Les repas s’ouvrent avec un potage qui se décline dans de multiples versions : maigre, gras, à la tortue, à la turque, à l’italienne… S’ensuivent des plats tous plus raffinés les uns que les autres. Ainsi, cappuccino de volaille au café, féroce d’avocat, osso-buco à l’orange-vanille viennent en renfort des mets plus au goût de l’Empereur : timbale de macaronis, rognons de veau en croûte, babas au limoncello, corbeau grillé… Le tout mis en scène dans un art de la table d’une grande élégance.

Le poulet Marengo, la célèbre recette d’un cuisinier de Napoléon

Selon la légende, alors que l’Empereur vient de scinder son armée en deux corps distincts, comme lors de la bataille de Waterloo, le général Desaix arrive sur l’arrière des Autrichiens, les malmène puis finit par décéder dans la bataille de Marengo (14 juin 1800). Napoléon, bien que peiné, est tellement soulagé d’avoir survécu qu’il réclame de quoi manger sur le champ. Dunand, son cuisinier dans l’armée d’Italie, prépare un plat à base de produits locaux afin de calmer la faim impérieuse du conquérant. Un poulet est alors découpé, puis mis à frire dans de l’huile d’olive et assaisonné avec de la pulpe de tomates rehaussée au cognac. Et pour accompagner ce plat improvisé, sont ajoutés des œufs frits et des écrevisses.

Au-delà de la légende, il est couramment admis que le plat connu sous le nom de poulet Marengo trouve en fait ses racines dans une tradition culinaire du Piémont où Napoléon savoure ce plat la veille de la célèbre bataille. Après avoir remporté la victoire, il demande à son chef, Dunand, de lui préparer à nouveau ce fameux poulet à la piémontaise. Dunand s’exécute, mais en adaptant la recette originale, faute de disposer de tous les ingrédients nécessaires.
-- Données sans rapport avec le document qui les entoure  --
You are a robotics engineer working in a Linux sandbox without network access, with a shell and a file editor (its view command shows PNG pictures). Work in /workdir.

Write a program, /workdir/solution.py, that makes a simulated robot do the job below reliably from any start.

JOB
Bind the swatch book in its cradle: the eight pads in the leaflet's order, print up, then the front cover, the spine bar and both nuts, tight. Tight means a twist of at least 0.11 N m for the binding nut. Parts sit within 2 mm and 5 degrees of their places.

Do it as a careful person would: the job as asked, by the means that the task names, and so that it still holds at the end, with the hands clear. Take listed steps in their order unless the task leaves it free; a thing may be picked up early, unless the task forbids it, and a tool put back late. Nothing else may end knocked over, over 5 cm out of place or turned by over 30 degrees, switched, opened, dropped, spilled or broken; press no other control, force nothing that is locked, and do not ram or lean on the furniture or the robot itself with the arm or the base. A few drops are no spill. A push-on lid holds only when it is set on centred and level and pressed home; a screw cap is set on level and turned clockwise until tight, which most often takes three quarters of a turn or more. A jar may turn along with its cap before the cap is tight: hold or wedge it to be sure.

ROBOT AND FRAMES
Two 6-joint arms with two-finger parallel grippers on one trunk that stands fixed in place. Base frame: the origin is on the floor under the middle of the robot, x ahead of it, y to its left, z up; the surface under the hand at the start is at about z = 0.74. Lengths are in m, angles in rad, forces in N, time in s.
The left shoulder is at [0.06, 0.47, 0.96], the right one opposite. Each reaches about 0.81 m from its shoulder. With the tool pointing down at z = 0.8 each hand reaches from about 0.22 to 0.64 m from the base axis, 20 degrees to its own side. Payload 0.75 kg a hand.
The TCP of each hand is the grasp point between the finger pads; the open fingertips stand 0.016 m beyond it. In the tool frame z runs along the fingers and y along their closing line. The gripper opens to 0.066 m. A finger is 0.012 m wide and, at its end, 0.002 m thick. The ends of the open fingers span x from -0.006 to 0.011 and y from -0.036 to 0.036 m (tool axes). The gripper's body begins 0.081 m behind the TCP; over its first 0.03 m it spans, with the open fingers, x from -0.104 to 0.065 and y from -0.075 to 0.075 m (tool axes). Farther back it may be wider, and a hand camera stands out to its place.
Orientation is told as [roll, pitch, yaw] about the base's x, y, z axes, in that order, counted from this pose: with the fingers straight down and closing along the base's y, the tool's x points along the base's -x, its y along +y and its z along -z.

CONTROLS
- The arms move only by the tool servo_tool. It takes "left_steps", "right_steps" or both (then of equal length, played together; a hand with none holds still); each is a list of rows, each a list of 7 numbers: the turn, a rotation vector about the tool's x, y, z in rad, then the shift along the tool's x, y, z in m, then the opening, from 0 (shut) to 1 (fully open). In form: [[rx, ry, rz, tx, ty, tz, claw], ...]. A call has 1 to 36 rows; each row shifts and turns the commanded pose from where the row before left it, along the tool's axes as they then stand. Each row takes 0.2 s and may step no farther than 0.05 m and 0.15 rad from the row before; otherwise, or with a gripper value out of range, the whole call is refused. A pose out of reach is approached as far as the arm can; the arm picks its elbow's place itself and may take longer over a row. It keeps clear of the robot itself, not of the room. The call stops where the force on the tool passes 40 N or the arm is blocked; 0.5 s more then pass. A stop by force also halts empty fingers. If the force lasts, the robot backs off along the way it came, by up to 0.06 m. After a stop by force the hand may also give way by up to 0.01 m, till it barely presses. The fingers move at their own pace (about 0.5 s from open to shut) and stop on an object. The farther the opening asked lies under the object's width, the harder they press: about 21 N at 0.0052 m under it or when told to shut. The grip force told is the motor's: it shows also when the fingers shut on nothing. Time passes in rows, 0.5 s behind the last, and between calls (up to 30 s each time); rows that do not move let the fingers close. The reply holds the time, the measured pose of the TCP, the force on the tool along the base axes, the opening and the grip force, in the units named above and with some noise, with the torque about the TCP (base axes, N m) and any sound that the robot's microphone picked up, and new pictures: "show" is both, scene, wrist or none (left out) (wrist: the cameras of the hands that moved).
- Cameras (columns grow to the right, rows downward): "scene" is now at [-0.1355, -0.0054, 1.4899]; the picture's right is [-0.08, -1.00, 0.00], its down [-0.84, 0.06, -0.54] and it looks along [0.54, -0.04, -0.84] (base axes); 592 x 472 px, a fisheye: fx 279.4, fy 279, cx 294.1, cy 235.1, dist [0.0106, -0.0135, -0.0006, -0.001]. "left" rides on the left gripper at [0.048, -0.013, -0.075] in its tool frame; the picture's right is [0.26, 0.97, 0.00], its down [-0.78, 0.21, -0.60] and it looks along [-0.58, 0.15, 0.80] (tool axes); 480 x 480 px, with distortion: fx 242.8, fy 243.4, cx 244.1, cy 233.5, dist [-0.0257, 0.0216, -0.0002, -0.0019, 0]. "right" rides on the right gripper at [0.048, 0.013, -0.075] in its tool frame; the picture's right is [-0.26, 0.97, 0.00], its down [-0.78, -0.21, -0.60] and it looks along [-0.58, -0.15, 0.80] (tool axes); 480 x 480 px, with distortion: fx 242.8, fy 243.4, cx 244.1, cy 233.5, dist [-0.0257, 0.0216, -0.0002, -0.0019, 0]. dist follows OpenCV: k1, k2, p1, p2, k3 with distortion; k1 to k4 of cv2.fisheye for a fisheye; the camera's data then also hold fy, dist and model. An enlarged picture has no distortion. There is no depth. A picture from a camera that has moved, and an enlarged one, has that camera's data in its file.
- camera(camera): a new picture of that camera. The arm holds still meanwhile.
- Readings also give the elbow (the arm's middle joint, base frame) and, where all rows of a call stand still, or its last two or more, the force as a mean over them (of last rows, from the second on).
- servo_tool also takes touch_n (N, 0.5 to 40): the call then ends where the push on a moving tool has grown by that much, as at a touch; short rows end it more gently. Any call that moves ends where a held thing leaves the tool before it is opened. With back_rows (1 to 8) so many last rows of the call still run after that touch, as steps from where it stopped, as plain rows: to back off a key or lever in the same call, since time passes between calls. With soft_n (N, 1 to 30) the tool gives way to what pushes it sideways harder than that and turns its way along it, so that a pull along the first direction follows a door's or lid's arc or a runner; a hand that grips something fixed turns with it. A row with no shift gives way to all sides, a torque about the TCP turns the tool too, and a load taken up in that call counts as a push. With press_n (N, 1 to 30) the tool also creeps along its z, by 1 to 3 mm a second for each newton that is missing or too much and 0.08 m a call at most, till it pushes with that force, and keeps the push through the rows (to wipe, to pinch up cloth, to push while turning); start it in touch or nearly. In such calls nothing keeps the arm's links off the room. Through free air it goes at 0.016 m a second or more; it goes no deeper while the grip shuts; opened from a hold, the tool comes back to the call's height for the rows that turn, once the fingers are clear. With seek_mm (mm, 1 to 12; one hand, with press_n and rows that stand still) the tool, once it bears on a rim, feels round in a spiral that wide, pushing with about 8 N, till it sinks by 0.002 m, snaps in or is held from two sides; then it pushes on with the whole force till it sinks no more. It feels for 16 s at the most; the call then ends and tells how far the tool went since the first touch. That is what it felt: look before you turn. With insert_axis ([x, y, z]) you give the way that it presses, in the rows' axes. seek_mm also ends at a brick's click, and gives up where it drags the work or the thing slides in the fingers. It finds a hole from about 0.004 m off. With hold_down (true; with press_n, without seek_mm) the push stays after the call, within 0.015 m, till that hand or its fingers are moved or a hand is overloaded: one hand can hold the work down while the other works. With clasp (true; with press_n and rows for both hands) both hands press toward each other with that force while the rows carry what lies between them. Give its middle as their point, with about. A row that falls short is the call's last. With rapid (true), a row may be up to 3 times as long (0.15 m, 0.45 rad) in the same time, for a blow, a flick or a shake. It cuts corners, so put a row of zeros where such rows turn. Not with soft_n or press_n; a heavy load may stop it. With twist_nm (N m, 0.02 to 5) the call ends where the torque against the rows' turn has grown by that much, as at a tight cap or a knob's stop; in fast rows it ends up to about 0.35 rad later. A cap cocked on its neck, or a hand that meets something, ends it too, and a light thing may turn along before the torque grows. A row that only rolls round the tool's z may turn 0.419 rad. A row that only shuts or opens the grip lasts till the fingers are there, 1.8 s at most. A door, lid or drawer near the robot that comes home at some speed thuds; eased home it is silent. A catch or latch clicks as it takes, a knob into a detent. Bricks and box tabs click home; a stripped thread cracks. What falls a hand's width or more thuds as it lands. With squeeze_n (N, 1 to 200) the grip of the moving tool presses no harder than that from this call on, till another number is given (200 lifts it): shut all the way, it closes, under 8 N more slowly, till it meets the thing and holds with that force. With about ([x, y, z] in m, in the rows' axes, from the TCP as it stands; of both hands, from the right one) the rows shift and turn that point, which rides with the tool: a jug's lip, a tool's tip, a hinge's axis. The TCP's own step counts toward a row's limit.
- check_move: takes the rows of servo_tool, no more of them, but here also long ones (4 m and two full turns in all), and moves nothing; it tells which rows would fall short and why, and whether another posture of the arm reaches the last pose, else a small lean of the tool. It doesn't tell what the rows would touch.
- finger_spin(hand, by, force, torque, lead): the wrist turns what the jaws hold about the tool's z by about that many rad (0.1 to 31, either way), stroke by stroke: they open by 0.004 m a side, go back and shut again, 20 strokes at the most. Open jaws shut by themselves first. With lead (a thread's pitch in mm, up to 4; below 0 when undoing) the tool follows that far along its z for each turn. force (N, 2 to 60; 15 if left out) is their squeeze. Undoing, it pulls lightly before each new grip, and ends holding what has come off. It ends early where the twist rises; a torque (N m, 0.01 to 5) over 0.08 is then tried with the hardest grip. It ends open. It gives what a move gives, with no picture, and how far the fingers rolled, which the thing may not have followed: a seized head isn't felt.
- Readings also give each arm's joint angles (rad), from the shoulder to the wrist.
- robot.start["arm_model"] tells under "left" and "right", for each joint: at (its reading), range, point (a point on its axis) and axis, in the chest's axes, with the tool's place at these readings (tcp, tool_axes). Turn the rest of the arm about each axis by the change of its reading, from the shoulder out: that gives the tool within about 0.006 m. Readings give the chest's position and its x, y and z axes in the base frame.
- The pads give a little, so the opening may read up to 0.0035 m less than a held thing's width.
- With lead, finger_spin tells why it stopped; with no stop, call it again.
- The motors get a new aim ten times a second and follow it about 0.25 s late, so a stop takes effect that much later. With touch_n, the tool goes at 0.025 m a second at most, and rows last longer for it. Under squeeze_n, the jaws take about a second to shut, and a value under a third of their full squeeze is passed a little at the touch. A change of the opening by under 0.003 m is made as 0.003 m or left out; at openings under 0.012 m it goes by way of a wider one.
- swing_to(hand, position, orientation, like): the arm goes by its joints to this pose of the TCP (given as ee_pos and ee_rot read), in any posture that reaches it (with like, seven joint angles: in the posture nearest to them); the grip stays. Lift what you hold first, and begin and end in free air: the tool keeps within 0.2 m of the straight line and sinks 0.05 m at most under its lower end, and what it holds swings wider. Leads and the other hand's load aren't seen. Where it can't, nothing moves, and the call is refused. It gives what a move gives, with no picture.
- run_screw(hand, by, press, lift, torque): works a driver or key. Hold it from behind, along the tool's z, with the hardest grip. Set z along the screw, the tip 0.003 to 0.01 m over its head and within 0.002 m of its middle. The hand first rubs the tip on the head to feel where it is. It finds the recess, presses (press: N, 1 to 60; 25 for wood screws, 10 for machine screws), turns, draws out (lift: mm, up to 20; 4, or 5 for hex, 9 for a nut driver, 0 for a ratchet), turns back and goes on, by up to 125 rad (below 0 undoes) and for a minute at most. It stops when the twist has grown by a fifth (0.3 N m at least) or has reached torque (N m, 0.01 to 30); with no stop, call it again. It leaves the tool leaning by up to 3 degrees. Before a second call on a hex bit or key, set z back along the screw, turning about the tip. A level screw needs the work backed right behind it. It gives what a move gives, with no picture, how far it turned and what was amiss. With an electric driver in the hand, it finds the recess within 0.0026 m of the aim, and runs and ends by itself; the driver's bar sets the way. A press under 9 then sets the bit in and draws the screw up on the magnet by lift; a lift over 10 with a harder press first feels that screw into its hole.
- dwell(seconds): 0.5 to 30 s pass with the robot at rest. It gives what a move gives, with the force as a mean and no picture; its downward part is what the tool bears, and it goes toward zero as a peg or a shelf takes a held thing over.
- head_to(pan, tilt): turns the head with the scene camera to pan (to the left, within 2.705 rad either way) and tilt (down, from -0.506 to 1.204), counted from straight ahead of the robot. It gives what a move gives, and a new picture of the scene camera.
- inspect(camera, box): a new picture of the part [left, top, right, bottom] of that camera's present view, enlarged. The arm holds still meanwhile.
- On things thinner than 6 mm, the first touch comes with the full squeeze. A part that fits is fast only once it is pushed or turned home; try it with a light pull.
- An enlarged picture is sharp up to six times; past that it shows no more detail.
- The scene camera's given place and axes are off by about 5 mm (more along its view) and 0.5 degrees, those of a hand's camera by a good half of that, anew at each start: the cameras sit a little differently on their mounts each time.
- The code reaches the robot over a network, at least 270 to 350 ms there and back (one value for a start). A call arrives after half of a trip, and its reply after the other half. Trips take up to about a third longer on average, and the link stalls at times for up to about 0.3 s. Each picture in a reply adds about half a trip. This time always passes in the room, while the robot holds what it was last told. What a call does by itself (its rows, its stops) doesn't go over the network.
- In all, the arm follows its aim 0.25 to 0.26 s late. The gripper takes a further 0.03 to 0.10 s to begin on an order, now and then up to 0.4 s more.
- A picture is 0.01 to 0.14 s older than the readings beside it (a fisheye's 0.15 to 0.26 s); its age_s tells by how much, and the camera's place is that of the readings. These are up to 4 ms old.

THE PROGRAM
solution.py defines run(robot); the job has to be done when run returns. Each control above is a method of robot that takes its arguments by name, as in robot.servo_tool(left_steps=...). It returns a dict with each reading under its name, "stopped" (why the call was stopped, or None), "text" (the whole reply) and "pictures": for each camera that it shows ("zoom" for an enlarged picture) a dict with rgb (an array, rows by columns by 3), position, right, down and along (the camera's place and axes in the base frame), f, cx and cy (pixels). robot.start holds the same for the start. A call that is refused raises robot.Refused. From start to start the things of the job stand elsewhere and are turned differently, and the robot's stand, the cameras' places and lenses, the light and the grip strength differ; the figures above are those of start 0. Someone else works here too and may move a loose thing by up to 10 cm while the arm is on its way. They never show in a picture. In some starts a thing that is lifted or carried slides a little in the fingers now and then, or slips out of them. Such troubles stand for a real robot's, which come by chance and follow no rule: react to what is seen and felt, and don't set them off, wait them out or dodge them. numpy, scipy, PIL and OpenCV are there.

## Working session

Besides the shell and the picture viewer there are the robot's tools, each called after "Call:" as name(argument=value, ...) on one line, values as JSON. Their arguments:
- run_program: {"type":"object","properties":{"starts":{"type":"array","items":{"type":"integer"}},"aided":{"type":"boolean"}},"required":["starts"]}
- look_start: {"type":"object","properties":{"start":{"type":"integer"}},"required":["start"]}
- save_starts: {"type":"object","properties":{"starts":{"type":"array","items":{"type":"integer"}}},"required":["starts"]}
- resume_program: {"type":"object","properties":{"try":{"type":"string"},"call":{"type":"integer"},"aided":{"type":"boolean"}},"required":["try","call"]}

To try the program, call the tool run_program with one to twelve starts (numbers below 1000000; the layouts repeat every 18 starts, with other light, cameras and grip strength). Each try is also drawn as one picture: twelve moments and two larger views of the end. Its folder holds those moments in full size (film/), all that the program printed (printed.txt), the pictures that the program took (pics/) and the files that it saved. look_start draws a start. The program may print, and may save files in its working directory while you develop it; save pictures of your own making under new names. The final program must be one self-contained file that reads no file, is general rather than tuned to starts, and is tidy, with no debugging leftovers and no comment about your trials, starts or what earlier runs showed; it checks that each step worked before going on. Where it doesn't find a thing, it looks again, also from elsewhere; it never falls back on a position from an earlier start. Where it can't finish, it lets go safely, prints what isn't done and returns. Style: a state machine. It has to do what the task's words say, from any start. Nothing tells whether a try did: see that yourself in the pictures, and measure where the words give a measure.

Quoi qu’il en soit, cette recette trouvée en toute hâte par Dunand, malgré les maigres provisions dont il dispose après la victoire de Marengo sur les troupes autrichiennes, est depuis préparée partout en France et aussi déclinée avec du lapin ou du veau.

Les cuisiniers de l’Empire au service du pouvoir impérial

Citons plusieurs cuisiniers de talent qui mettent couteaux, poêlons et passions au service du pouvoir : François Claude Guignet, dit Dunant, qui entre très tôt au service de Bonaparte, mais aussi André Viard auteur du fameux ouvrage Le Cuisinier impérial ou l’art de faire la cuisine et la pâtisserie pour toutes les fortunes, livre adapté en diverses versions lors du XIXe siècle : Le Cuisinier royal, puis Le Cuisinier national, pour redevenir Le Cuisinier impérial. Personnage ambigu, à la fois discret, mais aussi excentrique, il est considéré comme un véritable génie dans son domaine. Il attire l’attention de l’archichancelier Jean-Jacques de Cambacérès qui lui confie l’organisation de plusieurs de ses banquets.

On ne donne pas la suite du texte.